- Non-Domestic Water Charges will now be introduced on 1st May 2021
- New tariffs start date was postponed in March 2020 due to uncertainty for customers affected by Covid-19 pandemic
- New Irish Water tariffs will be simpler, fairer and more transparent for 183,479 non-domestic customers
- Further delays to implementation considered inequitable for nearly half of all customers who will see a decrease in their bills
The CRU has announced Irish Water’s new Non-Domestic Tariffs will apply to all of Irish Water’s non-domestic customers from 1st May 2021.
In March 2020, a decision was made by the CRU, the Department of Housing, Local Government and Heritage and Irish Water to defer the implementation of the new non-domestic tariff framework for business customers. This was on the basis that changes in bills would happen at a time when there was considerable uncertainty for businesses due to ongoing restrictions in place to prevent the spread of COVID-19.
The new tariff framework will now be applied to Irish Water’s customers from 1st May 2021. This means that non-domestic customers will not see any changes to their Irish Water bills until May 2021 or later depending on their billing cycle.
The CRU recognises the challenges that businesses are currently facing and decided on an extended implementation period and advance notice of the tariff changes to allow Irish Water customers to plan accordingly for 2021.
During an engagement process with business representative groups, it was considered vital that advance notice of several months should be given to customers. The CRU felt that any further delays would limit the positive benefit to smaller business customers who will experience a bill decrease under the new arrangements. The new tariffs encourage water conservation and will mean lower bills for many businesses forced to use less water due to COVID-19 restrictions, as the new tariffs will lead to bills that better reflect their reduced water consumption.

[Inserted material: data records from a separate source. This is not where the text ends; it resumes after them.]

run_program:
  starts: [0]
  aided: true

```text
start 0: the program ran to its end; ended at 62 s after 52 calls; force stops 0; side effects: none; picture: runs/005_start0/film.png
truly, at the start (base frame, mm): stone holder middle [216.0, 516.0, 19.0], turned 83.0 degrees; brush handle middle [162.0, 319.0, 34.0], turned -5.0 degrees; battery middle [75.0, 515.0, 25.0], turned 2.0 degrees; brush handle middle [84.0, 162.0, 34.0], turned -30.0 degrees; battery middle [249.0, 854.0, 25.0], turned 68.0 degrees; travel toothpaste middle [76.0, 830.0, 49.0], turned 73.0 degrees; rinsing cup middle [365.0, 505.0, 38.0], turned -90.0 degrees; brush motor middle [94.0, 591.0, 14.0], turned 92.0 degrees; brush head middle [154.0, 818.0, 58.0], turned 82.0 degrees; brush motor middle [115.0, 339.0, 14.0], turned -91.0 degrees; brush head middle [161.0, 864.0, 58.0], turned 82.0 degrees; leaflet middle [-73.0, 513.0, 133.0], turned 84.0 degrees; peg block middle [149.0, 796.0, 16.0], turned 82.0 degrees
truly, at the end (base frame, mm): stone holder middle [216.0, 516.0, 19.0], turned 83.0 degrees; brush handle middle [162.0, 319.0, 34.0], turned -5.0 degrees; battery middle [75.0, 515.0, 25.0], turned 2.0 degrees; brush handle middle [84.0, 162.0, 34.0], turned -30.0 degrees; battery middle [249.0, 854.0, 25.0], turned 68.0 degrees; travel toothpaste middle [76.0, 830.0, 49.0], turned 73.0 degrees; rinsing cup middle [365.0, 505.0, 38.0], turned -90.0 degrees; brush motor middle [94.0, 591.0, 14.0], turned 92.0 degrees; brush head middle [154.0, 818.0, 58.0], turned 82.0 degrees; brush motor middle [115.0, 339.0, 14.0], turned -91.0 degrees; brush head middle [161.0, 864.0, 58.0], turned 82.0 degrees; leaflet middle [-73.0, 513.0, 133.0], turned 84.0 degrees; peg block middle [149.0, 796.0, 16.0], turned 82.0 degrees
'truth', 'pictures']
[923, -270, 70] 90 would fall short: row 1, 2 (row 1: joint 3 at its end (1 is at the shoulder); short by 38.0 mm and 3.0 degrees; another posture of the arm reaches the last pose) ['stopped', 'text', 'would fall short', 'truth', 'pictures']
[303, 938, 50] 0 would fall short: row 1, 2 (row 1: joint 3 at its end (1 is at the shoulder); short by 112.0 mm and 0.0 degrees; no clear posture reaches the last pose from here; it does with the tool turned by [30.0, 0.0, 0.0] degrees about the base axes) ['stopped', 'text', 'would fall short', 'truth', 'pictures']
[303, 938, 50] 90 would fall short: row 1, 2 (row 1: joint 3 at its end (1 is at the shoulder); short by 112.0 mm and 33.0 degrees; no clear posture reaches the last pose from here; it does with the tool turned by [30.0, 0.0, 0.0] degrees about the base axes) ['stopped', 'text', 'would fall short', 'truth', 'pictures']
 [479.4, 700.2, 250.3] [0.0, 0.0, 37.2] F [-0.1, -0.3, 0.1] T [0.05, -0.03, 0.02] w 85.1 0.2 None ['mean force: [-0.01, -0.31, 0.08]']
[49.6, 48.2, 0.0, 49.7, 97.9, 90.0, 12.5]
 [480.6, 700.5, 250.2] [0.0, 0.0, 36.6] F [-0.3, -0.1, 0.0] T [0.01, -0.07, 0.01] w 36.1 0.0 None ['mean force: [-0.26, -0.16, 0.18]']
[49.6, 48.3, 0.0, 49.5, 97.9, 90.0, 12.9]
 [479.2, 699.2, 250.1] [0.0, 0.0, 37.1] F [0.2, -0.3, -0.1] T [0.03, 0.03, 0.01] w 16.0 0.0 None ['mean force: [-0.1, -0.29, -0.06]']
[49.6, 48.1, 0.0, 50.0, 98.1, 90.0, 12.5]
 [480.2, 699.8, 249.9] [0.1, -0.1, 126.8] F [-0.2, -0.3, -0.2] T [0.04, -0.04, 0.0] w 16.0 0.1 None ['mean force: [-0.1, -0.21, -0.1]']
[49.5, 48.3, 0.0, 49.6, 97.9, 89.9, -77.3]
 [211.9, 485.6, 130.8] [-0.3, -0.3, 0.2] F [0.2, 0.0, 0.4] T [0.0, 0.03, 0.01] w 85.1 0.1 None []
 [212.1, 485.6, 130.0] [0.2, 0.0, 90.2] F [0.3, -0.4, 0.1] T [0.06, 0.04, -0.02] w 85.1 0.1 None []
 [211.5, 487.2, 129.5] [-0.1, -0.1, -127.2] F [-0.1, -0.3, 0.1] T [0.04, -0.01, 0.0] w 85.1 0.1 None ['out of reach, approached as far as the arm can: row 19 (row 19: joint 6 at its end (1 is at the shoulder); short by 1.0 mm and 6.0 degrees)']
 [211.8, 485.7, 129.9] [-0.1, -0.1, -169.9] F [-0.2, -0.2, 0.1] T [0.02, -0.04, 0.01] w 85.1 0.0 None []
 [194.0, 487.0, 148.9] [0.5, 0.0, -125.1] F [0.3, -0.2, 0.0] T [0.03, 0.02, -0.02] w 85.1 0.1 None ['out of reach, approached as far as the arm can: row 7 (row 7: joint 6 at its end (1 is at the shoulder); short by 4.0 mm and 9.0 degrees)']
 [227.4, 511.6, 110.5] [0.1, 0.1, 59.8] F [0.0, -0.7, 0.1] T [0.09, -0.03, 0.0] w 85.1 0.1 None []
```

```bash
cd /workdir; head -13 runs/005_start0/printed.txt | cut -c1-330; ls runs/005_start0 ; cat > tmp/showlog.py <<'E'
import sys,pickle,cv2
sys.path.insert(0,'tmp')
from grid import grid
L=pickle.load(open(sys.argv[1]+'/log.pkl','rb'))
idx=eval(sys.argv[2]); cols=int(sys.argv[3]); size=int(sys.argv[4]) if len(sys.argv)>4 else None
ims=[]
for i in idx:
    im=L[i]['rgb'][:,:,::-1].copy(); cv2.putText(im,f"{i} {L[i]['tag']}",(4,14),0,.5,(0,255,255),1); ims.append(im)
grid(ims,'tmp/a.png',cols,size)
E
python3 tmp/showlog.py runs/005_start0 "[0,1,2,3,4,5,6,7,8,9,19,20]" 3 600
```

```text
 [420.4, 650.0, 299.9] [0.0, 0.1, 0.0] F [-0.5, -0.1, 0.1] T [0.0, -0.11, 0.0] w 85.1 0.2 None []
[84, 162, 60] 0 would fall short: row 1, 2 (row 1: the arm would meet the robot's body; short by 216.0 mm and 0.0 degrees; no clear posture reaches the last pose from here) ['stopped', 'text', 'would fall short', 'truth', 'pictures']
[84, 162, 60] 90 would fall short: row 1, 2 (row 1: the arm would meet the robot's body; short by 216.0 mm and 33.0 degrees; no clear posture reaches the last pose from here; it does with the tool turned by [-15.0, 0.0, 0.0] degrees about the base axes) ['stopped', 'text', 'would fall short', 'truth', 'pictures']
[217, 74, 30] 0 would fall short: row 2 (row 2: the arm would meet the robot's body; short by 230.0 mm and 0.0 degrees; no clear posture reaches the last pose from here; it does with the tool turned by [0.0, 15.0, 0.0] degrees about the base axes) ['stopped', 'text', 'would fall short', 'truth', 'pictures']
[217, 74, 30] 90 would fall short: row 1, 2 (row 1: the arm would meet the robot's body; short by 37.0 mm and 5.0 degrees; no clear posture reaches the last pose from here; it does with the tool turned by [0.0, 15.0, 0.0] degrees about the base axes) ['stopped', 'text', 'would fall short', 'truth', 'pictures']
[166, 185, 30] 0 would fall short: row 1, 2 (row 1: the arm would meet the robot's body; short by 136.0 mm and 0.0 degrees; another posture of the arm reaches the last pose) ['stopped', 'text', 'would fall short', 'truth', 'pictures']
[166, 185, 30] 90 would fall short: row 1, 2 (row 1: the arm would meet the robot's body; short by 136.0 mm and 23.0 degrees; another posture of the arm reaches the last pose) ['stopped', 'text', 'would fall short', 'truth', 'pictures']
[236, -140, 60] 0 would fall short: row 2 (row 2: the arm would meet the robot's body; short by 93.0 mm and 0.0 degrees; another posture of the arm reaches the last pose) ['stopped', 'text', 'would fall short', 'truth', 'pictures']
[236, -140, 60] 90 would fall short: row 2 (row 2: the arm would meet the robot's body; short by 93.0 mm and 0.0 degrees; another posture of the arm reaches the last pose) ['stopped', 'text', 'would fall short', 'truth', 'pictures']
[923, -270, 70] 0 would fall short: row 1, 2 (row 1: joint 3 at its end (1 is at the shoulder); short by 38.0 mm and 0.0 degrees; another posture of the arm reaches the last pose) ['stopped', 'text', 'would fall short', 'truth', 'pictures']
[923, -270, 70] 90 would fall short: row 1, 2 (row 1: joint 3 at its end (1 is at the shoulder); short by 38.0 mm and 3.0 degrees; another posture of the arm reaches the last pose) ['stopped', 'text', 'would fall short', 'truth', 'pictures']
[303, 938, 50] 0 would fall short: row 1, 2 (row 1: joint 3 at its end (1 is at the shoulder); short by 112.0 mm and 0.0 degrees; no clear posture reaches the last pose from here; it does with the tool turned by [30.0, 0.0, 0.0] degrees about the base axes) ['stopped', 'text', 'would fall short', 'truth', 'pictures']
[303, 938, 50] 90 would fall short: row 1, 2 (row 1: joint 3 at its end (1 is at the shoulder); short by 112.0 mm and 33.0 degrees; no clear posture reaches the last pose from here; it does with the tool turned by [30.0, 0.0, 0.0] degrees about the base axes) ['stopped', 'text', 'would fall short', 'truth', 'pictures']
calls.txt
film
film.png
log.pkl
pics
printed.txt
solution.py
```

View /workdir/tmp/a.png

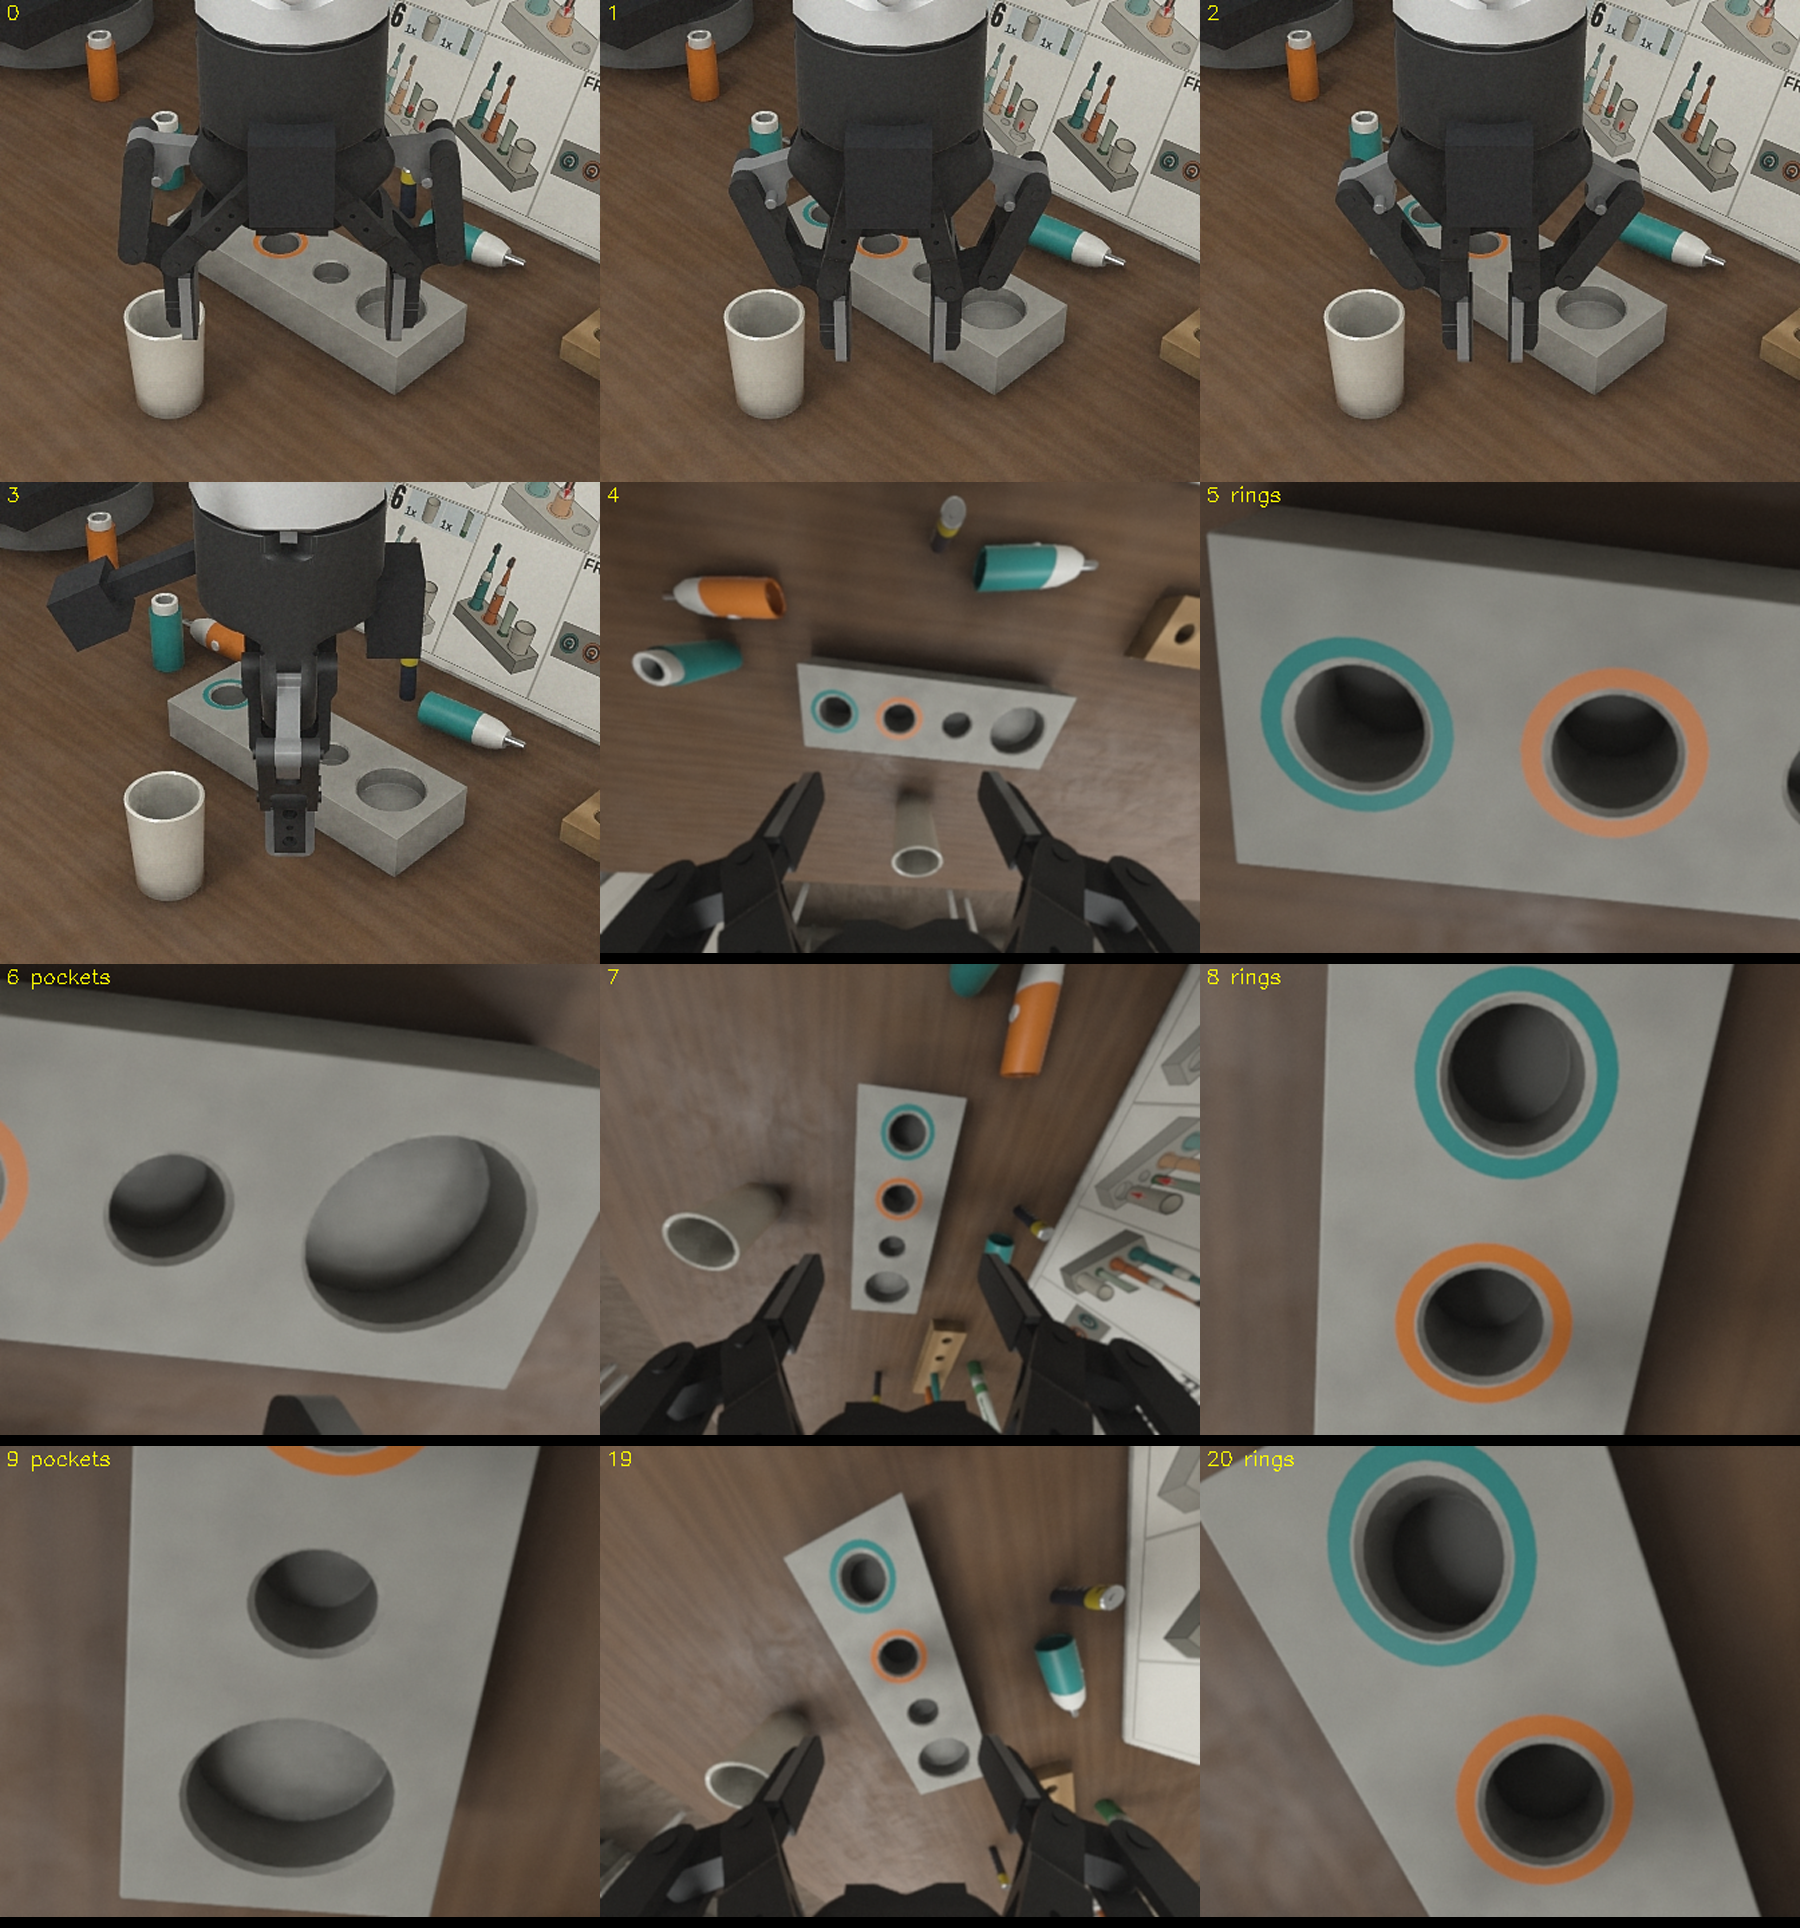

Currently, there are over 500 separate charges for the provision of water and wastewater services to non-domestic customers of Irish Water across the country. Similar business customers are charged different rates for the same service depending on where they are located. Under the new Framework, customers will pay a fair share based on how much water they consume or wastewater they discharge under tariffs that will be fixed for three years to provide bill certainty to customers.
Where a customer may be faced with a large bill increase, a three-year transition arrangement will be put in place by Irish Water to assist customers who experience a bill increase above €250 to limit bill increases over that period of time.
Taking into account the limits on bill increases, the impact of the new tariffs in 2021 is as follows:
- 46.4% (85,059 connections) will see bill decreases
- 50.4% (92,511 connections) will see bill increases of less than €250
- 1.6% (2,899 connections) will see bill increases of between €250 – €500
- 1.5% (2,725 connections) will see bill increases of between €500 – €5,000.
- 0.2% (285 connections) will see bill increases greater than €5,000
Commenting on the decision, Laura Brien, CRU Director of Water, said “The CRU recognises the challenges that businesses continue to face and is giving as much advance warning as possible to facilitate business planning. As businesses around the country restart their operations, they should face similar tariffs for water and wastewater based on the real costs of providing those services.
The CRU considers that these new tariffs will bring benefits to customers, as businesses re-open following closures to meet public health guidelines. While some customers will see a bill increase, consideration for those customers who will see a decrease in their bill was also one of the important factors that the CRU, the Department of Housing, Planning and Local Government and Irish Water took into consideration.
The implementation of the Framework will introduce more transparent, simple and fair charging for all non-domestic customers across the country. A complex, out-of-date and unfair system of charging will be replaced by a simple, up-to-date and fair system of charging. This will support businesses and should encourage inward investment. Similar customers, in terms of water consumption and/or wastewater discharge will be charged the same amount for using the same service no matter where in Ireland they are located.”